Ground-zero volunteer Lisa Guili, a medical student at Cornell, spent 42 sleepless hours between the morning of the attack and Thursday. She was assigned to a “chaotic” relief station established in a bombed-out building near the World Trade Center, where most of the patients were rescue workers suffering from smoke inhalation, dehydration, sprained limbs or eye problems. One man, a 37-year-old Italian-American construction worker, refused treatment and insisted that he be allowed to return to the mountain of rubble where he and his brothers were searching for survivors. “He was badly dehydrated, had swallowed some butane, was throwing up all over the center, delirious, could not feel his legs, and was trying to push his way out of the station,” Guili, ’00, recalls. “I took a chance and started speaking Italian to him. It had a calming effect.” Guili held the man’s hand for half an hour, waiting for his iv to take effect, before releasing him to his brothers to take him to the hospital. “They were so sweet—they told me if I ever needed a hole dug to give them a call,” Guili says. Aside from the fatigue, two things stand out in her mind: the destruction and the body bags. “Dresden with taller buildings,” she says of the site, and “hundreds of body bags.”

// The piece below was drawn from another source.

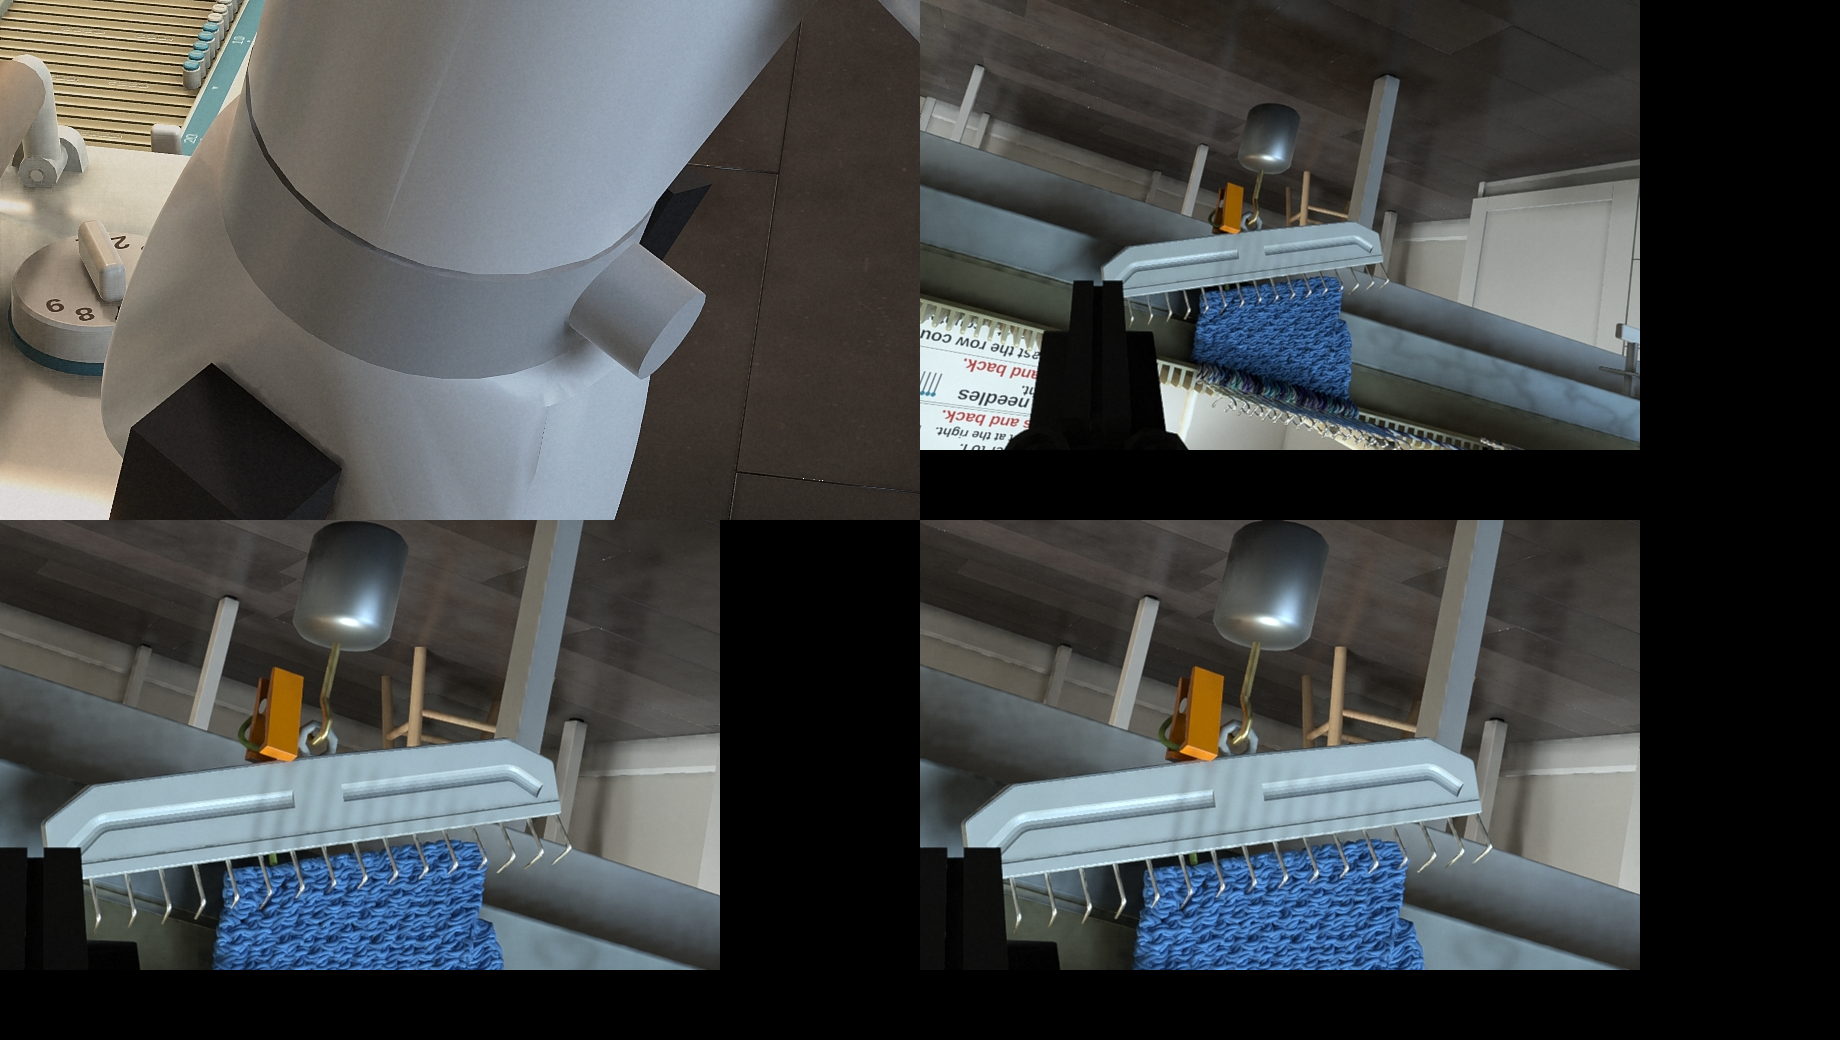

Mid-morning on the 11th, political science major Michael Sulmeyer was in Washington, D.C.’s Dupont Circle, listening to former Clinton administration policy adviser Dennis Ross deliver a speech about problems such as suicide bombings in the Middle East. But when the question-and-answer session was supposed to begin, Sulmeyer recalls, the program sponsor got up and announced, “The Pentagon is burning, the twin towers were hit, and we’re evacuating.” In “utter shock and confusion,” Sulmeyer hastily retreated to his hotel a couple of blocks away. Sulmeyer was one of nine seniors in the nation’s capital as part of Stanford’s Honors College in international security studies. The group had already visited the State Department and was scheduled to tour the Pentagon on September 13. That visit was cancelled; but on September 12, the students did meet with officials at RAND, a think tank in Pentagon City. “You didn’t need to be reminded on that day why it was important to study international security,” says Scott Sagan, professor of political science and co-director of Stanford’s Center for International Security and Cooperation, “but to see a group conducting research provided further inspiration for the students.”

Senior Christophe Larroque spent most of his final week of summer vacation stranded at a remote outpost of a Canadian maritime province. En route to Philadelphia from Paris when the attacks occurred, Larroque’s plane was diverted to a former military base in Gander, Newfoundland, population 6,000. There he joined more than 12,000 passengers from 47 airplanes redirected from their original destinations. Larroque sat on the aircraft for 18 hours as officials tried to sort out security precautions and logistical details. Eventually he was bused to a Bible camp nine miles from Gander, where he spent the next four days. Locals provided the passengers with food, moral support and as much news as they could, says Larroque—“one guy from town printed out Internet reports in both French and English and passed them around, but we didn’t have a television so we never saw any footage.” On Sunday, Larroque finally flew home. “The thing that will stay with me is the kindness extended to us by the people in Newfoundland,” Larroque says. “One of the volunteer groups prepared our evening meal—enough for 220 passengers—and drove 100 miles to deliver it. They were just amazing.”

Inderjit Chabra was awakened at 3:30 a.m. on September 17 by gunshots fired at his home in Stony Brook, N.Y. No one was hurt, and the assailant escaped, despite being chased by a Nassau County police officer who lives nearby. Chabra, ’95, is living with his parents while working toward an MD/PhD at SUNY. “We are Sikhs, and my father wears a turban and has a beard. Unfortunately, the pictures of Osama bin Laden being shown in news reports resemble Sikhs,” Chabra says. He reported the incident to the Hate Crimes Bureau and urged local government leaders to take a public stance against vigilante acts.